Referendum, la vittoria del “Sì” «non risolve i problemi» Dalle elezioni regionali al referendum dove i “Sì” al taglio ai parlamentari sono stati il 69,64% contro il 30,36% dei “No” ( in Toscana 65,96% “Sì” e 34,04 “No”). «Gli italiani hanno democraticamente deciso di accettare una riforma – spiega Verzichelli – hanno detto “Sì” ed è giusto perché così si sono allineati a quello che aveva già detto il Parlamento quando aveva votato la legge. Non so quanto gli italiani si intendano della materia che ora resta da verificare, cioè la legge elettorale e l’eventuale ritocco della Costituzione, se si volesse superare il bicameralismo paritetico, anche se quattro anni fa gli stessi italiani avevano deciso di non essere così simpatetici. Quindi direi che gli italiani si sono da un lato tolti un sassolino dalla scarpa e dall’altro si sono creati un problema in più. Resta da vedere se adesso è più piacevole camminare senza il sassolino o incontrare ulteriori problemi perché sicuramente questa soluzione non risolve i problemi dell’Italia».
Ora ripensare legge elettorale Ma ora esattamente cosa cambia? «Cambia una cosa molto semplice, la riforma taglia un 35% di rappresentanti eletti portando il Senato da 315 a 200 senatori e la Camera da 630 a 400 deputati quindi taglia linearmente il numero di seggi elettivi e le spese da sostenere per le indennità di 345 parlamentari. Quello che non cambia ad oggi è la legge elettorale che può comunque essere anche adattata cambiando i Collegi ma questo, secondo me, sarebbe un grosso pericolo.

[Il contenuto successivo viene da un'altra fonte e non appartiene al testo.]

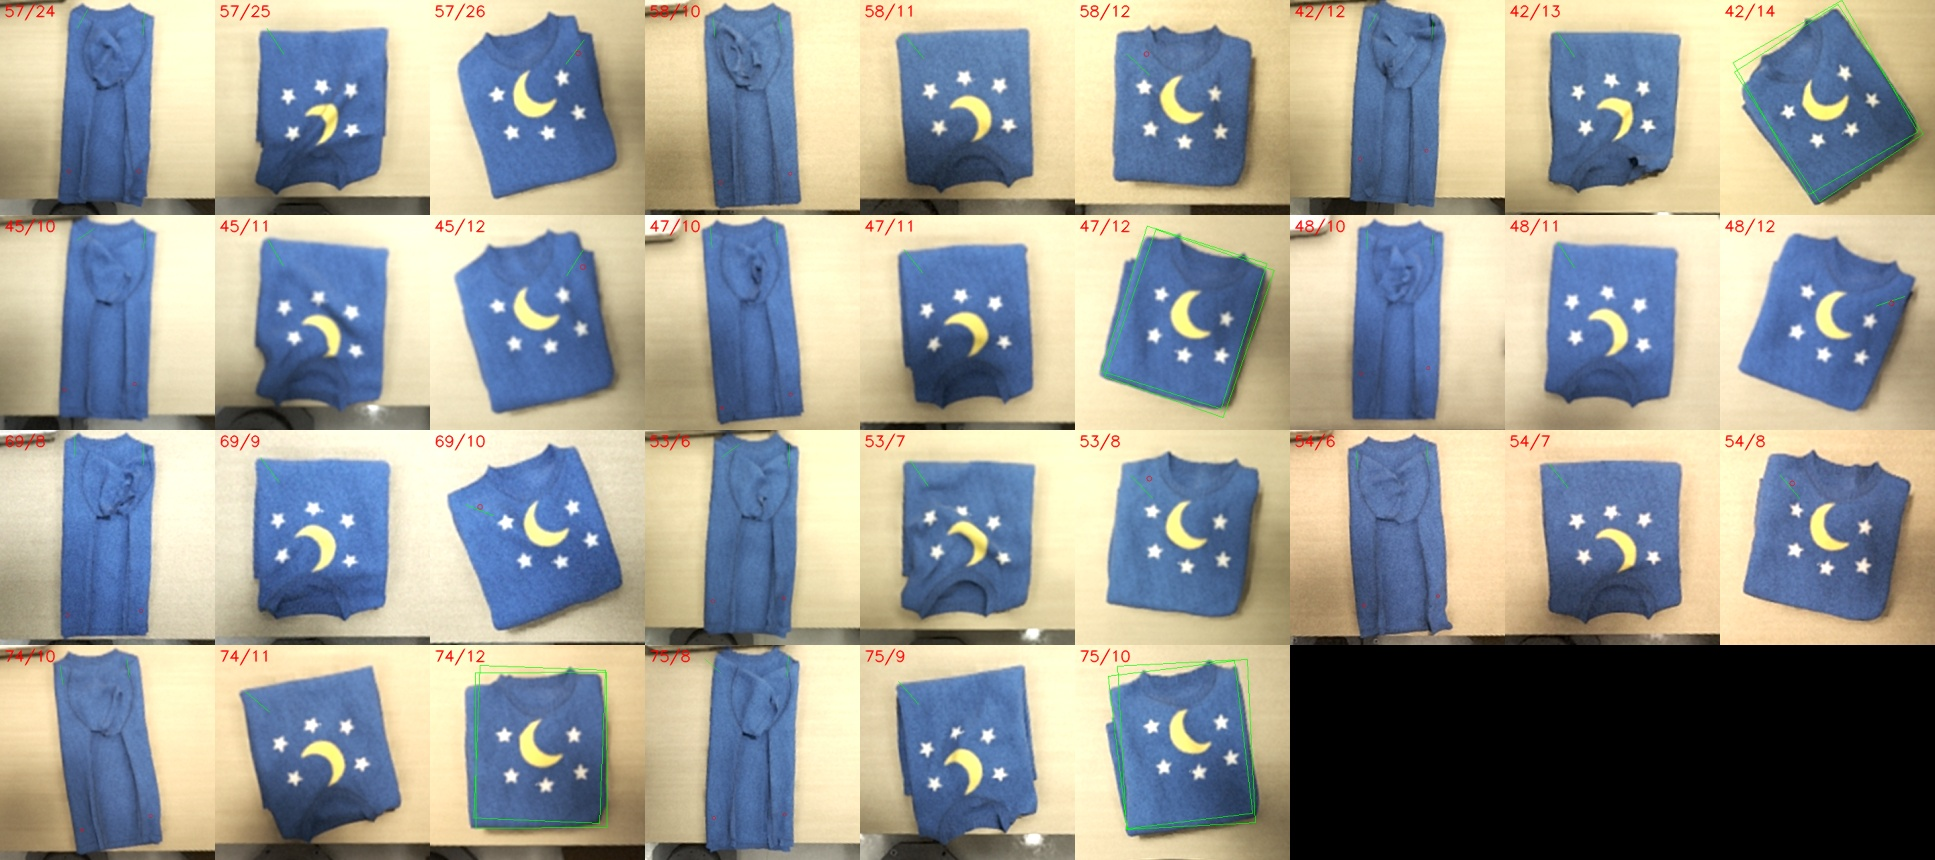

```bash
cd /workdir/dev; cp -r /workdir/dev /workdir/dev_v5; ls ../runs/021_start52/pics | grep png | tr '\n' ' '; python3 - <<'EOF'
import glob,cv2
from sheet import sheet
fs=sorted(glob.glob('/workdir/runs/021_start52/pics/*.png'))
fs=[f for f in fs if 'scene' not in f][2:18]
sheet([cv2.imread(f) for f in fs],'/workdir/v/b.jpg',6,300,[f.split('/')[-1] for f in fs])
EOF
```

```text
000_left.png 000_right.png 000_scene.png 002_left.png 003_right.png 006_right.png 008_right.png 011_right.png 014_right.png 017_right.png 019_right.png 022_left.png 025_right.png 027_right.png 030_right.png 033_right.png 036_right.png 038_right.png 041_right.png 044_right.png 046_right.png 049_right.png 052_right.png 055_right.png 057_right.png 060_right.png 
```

Perché adattando la legge elettorale che c’è adesso difficilmente si potrebbe avere una situazione in cui un elettorato diviso e frammentato come è oggi quello italiano, determinerebbe due maggioranze ibride e si potrebbe avere una situazione di stallo come quelle che abbiamo visto con il Nazareno e la grande coalizione fino al governo Pd-5S. La cosa auspicabile sarebbe ripensare integralmente il sistema elettorale e penso che ci stiano pensando, in pole position penso ci sia una forma ponderata e razionalizzata di sistema proporzionale con una soglia di sbarramento capace di rendere meno frammentato il Parlamento ma pur sempre proporzionale. Ma solo la riforma elettorale non basta per far ripartire il sistema politico».
Tempo fino al 2023 per i cambiamenti Quali sono i tempi per fare questi significativi cambiamenti? «Non possiamo darci una situazione di ‘vacatio’ del sistema elettorale, va adattato perché se succede lo scioglimento delle Camere per qualsiasi motivo politico, dobbiamo avere una legge elettorale per far tornare l’Italia alle urne – sottolinea il docente dell’Università di Siena -. Limitarsi a questo però sarebbe sbagliato, ricreerebbe la situazione in cui gli italiani votano e poi i governi non stanno in piedi. Il tempo c’è, la durata della legislatura è fino al 2023, possono metterci meno. Ora abbiamo cambiato solo il numero nelle Camere ma mi pare che Italia avesse un altro problema, Parlamento e parlamentarismo non funzionavano. E’ come se un malato avesse un’ulcera e da 25 anni lo dice e io gli faccio una liposuzione; magari cammina meglio ma rimane l’ulcera. Abbiamo risolto una questione che era annosa, ma gli italiani hanno detto “Sì” a una riforma a cui avevano detto “No” 4 anni fa perché non avevano più simpatia per l’allora Presidente del Consiglio».